When David Ramirez started his business making chocolates and other confections, he kept his day job as master pastry chef at Rosen Shingle Creek, where he was on the opening staff. It was 2011 when he and his then wife, Nicole, opened Cocoa Latte Chocolate Shop & Coffee Bar, and he did it with the blessing of his boss Harris Rosen. “As an entrepreneur himself,” Ramirez said of Rosen, “he totally understood what I wanted to do.”

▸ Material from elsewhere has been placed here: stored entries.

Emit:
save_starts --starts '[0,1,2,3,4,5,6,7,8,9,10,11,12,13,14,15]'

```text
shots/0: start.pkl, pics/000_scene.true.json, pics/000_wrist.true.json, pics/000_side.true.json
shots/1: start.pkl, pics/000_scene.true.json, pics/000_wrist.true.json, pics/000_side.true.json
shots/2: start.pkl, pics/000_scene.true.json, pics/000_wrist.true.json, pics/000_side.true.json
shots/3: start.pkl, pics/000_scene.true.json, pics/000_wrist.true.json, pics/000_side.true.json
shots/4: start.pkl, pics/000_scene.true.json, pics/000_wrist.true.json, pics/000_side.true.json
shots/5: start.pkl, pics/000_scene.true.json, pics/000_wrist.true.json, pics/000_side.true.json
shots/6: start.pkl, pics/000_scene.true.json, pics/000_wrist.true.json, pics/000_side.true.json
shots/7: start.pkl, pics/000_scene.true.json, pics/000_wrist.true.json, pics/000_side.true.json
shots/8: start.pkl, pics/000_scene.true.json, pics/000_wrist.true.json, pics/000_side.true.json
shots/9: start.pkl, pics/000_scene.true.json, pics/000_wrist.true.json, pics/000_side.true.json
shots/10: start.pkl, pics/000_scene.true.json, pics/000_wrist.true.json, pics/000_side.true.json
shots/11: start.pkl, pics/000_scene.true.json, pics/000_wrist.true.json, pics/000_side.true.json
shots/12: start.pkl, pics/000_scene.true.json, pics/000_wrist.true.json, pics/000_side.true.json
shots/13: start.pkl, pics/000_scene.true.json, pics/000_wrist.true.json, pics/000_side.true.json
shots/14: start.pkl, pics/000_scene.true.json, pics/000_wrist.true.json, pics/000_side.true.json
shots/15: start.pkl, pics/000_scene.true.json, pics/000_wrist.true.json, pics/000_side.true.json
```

His business, which changed its name to David Ramirez Chocolates in early 2012, has grown with each year. In 2017, they took on more space in the industrial complex in south Orlando, essentially tripling in size. What started as a two-person operation now employs between 25 and 30 people, and the volume the kitchen puts out has increased. Ramirez decided his staff required more of his attention. “They need to have the chef around,” he said.
So after 13 years as the pastry chef at Shingle Creek, Ramirez recently left.
“I’ve been battling with that decision for quite some time,” he said Wednesday by phone as he was making a batch of macarons. “It wasn’t like I didn’t like what I was doing at the hotel,” he said. “I always enjoyed being a pastry chef there.”
A spokeswoman for Rosen said the company had no comment about Ramirez’s leaving.
Most consumers know Ramirez’s work by the exquisite chocolate candies he produces and sells in the showroom of the Orlando kitchen facility at 2154 Central Florida Parkway and at a booth in the Plant Street Market in Winter Garden.
But a big part of the business is wholesale, with special orders for large amounts of confections, whether for conventions or corporate clients.